Dari beberapa kaidah diatas, dapat diamati bahwa kaidah-kaidah yang
diperselisihkan sebenarnya bukan pada kaidah itu sendiri tetapi lebih mengarah
pada kondisi yang mempengaruhi kaidh itu tercipta, sehingga keberlakuan kaidah
tersebut menurut kondisi yang melatarbelakanginya.
IV. Kesimpulan
Qawaidul fiqhiyyah terbagi
dalam kaidah – kaidah asasi dan ghairu asasi. Qawaid fiqhiyyah
ghairu asasiyyah dibagi menjadi dua bagian, yaitu kaidah ghairu asasiah
muttafaq ‘alaih ( yang tidak dipertentangkan ), dan kaidah ghairu
asasiah mukhtalafah fiha ( yang dipertentangkan ). Adapun kaidah ghairu
asasiah yang tidak dipertentangkan banyaknya ada empat puluh kaidah. Kaidah
ini disebut sebagai kaidah kulliah ( kaidah universal ). Sedangkan
kaidah yang mukhtalafah ini banyaknya ada duapuluh kaidah. Kedua puluh
kaidah tersebut tidak dapat ditarjih (diunggulkan) salah satunya.
V. Penutup
Alhamdulillah kami panjatkan kehadirat Allah SWT, yang
secara tidak langsung telah membimbing kami dalam pembuatan tulisan ini.

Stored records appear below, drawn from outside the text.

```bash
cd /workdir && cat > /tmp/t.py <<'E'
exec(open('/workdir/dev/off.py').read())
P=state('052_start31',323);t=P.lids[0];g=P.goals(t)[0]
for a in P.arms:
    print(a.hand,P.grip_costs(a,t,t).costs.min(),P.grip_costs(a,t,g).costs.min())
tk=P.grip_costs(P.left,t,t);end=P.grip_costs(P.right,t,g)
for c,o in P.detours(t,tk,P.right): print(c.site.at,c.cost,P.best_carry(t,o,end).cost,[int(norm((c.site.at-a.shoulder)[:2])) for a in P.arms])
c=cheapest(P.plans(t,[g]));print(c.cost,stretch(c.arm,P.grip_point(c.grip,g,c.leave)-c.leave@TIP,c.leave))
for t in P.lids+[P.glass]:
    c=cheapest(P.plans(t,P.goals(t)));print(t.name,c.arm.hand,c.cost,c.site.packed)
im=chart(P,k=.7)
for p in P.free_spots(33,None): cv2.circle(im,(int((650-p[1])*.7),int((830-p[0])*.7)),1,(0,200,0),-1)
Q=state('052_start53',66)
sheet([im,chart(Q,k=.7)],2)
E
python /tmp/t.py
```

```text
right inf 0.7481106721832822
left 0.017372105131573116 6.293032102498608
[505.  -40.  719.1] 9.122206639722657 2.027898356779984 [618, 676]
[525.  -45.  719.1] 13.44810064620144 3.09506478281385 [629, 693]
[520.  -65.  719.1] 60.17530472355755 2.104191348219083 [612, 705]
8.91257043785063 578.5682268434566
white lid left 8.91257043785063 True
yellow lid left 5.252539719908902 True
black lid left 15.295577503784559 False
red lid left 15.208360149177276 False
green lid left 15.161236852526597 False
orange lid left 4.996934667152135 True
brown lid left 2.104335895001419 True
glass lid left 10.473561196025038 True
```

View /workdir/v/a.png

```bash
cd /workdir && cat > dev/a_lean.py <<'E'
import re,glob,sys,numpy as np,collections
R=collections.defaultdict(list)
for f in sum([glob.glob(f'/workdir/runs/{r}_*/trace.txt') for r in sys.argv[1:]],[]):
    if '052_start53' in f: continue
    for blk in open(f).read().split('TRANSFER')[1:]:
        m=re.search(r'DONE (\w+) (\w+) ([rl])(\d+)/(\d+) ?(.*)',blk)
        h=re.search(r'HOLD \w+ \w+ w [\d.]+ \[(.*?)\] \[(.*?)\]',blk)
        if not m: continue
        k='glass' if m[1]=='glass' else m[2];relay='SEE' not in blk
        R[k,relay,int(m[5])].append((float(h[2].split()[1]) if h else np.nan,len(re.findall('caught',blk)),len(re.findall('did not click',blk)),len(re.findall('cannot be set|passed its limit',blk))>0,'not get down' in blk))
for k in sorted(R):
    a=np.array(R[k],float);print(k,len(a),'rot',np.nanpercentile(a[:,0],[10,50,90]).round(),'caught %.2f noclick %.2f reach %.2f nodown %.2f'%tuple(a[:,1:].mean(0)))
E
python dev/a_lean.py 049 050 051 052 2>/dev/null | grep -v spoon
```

Dan
juga pemakalah sadar akan banyaknya kekurangan dalam pembuatan tulisan ini.
Untuk itu, dengan segenap kerendahan hati, pemakalah bermaksud meminta kritik
dan saran dari para pembaca, yang tentu saja kritik dan saran yang tetap pada
koridor membangun bagi bagi pemakalah, dan semoga Allah selalu senantiasa
meridhoi setiap langkah kita, dan selalu membimbing kita ke arah jalan yang
benar, Aamin.....
DAFTAR PUSTAKA
Rohayana, Ade Dedi, Ilmu Qawaid
Fiqhiyyah Kaidah – Kaidah Hukum Islam, Jakarta : Gaya Media Pratama, 2008.
Usman,
Muchlis, Kaidah-Kaidah Istinbath Hukum Islam (Kaidah-Kaidah Ushuliyah Dan
Fiqhiyah), Jakarta : PT Raja Grafindo Persada, Cet 3., 1999.
Washil,
Nashr Farid Muhamad, Abdul Aziz Muhamad Azzam, Qowa’id Fiqhiyyah, Jakarta : Amzah, Cet 1, 2009.
[1] http://muhlisinbisyri.blogdetik.com/2011/10/10/diktat-qawaidul-fiqhiyyah/ .
diakses pada 01 Mei 2014, 10:20 WIB.
[2] Ade Dedi
Rohayana, Ilmu Qawaid Fiqhiyyah Kaidah – Kaidah Hukum Islam, Jakarta :
Gaya Media Pratama, 2008, Hal. 142-143.